Die maandagavond is er een misverstand tussen [ter beschikking gestelde] en een van de begeleidsters in de kliniek. [ter beschikking gestelde] attendeert deze begeleidster dat de telefoon afgaat in het kantoor ([ter beschikking gestelde] en een aantal patiënten wachten op de bezorging van een bestelde maaltijd waarbij een telefoontje dan een teken is dat deze bezorgd is). Deze begeleidster reageert geïrriteerd omdat zij gestoord wordt in een gesprek. [ter beschikking gestelde] stelt dat hij niet wist dat deze begeleidster in gesprek was en voorts dat zij de enige begeleider was die op dat moment op de afdeling was en aangesproken kon worden. De irritatie liep vervolgens over en weer enigszins op, waarna [ter beschikking gestelde] zich terugtrok op zijn kamer. Diezelfde avond is een en ander uitgepraat. De kliniek betitelt dit gebeuren als een incident. De rechtbank acht deze term voor dit voorval, dat eigenlijk geen naam mag hebben, te zwaar beladen.
[ter beschikking gestelde] stelt in de veronderstelling te zijn geweest dat hij toestemming had om naar zijn ouders te gaan en heeft die avond besloten om de volgende dag 21 december 2010 al op bezoek naar zijn ouders te gaan. Op 22 december wilde hij dan weer terug omdat hij een afspraak in [plaats] had. Dit voornemen om naar zijn ouders te gaan heeft hij besproken met de in de kliniek aanwezige begeleiders die hem nog geholpen hebben met het opzoeken van openbaar vervoer informatie.
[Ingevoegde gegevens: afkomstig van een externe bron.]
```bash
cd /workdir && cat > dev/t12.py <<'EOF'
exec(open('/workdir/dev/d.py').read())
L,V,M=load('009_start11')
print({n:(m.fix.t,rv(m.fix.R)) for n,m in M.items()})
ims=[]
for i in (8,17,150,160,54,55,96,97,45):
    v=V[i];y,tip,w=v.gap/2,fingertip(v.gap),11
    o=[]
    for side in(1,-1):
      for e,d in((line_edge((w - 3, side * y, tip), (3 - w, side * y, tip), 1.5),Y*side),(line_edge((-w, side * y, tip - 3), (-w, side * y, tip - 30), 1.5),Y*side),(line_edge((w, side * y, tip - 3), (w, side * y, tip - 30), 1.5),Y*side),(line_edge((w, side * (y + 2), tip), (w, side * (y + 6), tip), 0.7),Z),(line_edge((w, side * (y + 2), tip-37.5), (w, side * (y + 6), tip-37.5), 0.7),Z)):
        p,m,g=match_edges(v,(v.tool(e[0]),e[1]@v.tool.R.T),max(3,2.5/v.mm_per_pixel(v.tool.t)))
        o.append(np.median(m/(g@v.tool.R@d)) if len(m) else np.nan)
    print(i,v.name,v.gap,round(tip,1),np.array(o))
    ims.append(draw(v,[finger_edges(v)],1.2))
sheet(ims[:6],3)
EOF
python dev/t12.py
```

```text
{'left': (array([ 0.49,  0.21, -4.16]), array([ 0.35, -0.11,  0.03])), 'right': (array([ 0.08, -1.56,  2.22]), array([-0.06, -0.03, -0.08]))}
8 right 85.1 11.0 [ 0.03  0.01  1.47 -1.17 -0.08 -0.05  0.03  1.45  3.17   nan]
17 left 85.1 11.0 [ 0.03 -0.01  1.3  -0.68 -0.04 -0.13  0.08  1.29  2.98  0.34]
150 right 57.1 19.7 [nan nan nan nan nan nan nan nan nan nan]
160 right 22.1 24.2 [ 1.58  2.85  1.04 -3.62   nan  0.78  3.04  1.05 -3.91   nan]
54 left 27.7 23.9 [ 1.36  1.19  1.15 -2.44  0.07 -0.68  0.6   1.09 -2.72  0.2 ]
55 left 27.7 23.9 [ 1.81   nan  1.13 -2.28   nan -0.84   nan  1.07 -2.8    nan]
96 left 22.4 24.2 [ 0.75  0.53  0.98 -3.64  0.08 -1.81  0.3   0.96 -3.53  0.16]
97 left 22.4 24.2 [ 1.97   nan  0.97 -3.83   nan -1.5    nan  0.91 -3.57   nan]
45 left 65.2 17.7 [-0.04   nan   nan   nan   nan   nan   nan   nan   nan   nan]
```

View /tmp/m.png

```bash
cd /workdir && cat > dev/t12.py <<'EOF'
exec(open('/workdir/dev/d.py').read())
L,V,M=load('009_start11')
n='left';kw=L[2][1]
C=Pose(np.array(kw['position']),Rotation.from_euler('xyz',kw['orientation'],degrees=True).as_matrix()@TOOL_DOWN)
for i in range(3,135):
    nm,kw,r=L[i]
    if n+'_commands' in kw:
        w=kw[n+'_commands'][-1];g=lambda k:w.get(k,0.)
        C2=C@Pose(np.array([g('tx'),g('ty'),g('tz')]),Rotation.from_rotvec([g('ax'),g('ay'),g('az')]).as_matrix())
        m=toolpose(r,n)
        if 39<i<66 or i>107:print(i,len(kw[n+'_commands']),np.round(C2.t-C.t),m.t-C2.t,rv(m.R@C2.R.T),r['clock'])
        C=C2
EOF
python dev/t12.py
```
Gesteld noch gebleken is dat iemand in de kliniek hem er op gewezen heeft dat het verstandig zou zijn een en ander uitdrukkelijk met de reclassering kort te sluiten.
De kliniek stelt dat [ter beschikking gestelde] over zijn voorgenomen vertrek op 21 december 2010 geen melding bij de reclassering heeft gemaakt en dit ook niet heeft besproken met het hoofd behandeling en/of maatschappelijk werker in de kliniek. Gelet daarop meldt de kliniek op 21 december 2010 aan [ter beschikking gestelde] dat de kliniek het vrijwillig verblijf van [ter beschikking gestelde] in de kliniek staakt en dat hij zich verder met de reclassering moet verhouden.
De reclassering stelt dat [ter beschikking gestelde] zijn besluit om voortijdig naar zijn ouders af te reizen eenzijdig heeft genomen, namelijk zonder voorafgaande toestemming van de reclassering en tegen de adviezen van de kliniek in.
Daarnaast neemt de reclassering het [ter beschikking gestelde] kwalijk dat hij in een telefoongesprek op 21 december 2010 met de heer [naam] van de reclassering niet heeft gemeld dat hij die dag naar [plaats] was gegaan. Door [ter beschikking gestelde] wordt echter stellig ontkend dat hij op 21 december 2010 met de reclassering heeft gesproken. De rechtbank houdt het ervoor dat de stelling van de reclassering dienaangaande mogelijk berust op een vergissing. De heer [naam] heeft verklaard dat hij of maandag 20 december of dinsdag 21 december aan [ter beschikking gestelde] heeft gemeld dat het adres van zijn ouders in beginsel was goedgekeurd. De heer [naam], maatschappelijk werker van de kliniek, heeft verklaard dat hij de heer [naam] op dinsdag 21 december niet te pakken kreeg, waarna hij een mail gestuurd heeft, hetwelk bevestigd wordt door [naam] zelf die zegt dat hij pas woensdag 22 december de mail van de kliniek over het vertrek van [ter beschikking gestelde] onder ogen kreeg, waarna hij de terugmelding naar de officier van justitie heeft gedaan.